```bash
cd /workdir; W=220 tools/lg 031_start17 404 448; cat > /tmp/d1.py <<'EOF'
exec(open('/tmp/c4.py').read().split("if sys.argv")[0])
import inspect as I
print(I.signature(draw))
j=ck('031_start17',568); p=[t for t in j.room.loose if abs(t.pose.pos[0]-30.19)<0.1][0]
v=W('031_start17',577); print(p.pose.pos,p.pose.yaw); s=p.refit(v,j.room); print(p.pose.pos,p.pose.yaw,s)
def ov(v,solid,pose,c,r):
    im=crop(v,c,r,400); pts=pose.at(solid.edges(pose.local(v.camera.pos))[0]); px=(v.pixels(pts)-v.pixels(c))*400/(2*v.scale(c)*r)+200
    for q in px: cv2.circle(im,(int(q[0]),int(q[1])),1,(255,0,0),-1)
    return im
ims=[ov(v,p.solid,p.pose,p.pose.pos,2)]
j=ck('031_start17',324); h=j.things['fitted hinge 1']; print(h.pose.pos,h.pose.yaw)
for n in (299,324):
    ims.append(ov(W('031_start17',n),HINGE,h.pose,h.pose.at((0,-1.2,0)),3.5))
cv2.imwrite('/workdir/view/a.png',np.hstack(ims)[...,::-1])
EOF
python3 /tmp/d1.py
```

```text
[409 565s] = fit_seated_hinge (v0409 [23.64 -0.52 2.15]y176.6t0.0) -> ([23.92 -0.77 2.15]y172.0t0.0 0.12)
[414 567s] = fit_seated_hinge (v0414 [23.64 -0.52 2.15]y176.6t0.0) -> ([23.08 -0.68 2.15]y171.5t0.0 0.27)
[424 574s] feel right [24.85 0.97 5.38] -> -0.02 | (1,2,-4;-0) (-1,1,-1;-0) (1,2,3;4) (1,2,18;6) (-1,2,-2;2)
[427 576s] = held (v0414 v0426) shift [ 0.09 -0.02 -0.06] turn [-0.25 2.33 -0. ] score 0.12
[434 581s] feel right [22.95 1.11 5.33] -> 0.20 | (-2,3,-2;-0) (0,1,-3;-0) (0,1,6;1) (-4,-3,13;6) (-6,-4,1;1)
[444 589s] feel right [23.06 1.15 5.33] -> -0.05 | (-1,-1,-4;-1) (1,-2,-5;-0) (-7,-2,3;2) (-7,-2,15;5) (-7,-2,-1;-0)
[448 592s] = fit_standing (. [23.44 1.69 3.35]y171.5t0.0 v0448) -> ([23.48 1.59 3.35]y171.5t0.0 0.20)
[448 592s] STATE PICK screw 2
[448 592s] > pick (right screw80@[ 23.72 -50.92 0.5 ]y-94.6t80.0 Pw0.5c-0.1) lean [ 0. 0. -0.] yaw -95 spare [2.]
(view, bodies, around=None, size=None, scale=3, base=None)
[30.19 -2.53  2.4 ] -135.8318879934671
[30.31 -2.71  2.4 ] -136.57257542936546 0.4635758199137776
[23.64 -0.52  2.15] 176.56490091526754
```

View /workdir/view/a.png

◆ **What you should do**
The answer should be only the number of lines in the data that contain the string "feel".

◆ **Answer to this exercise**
3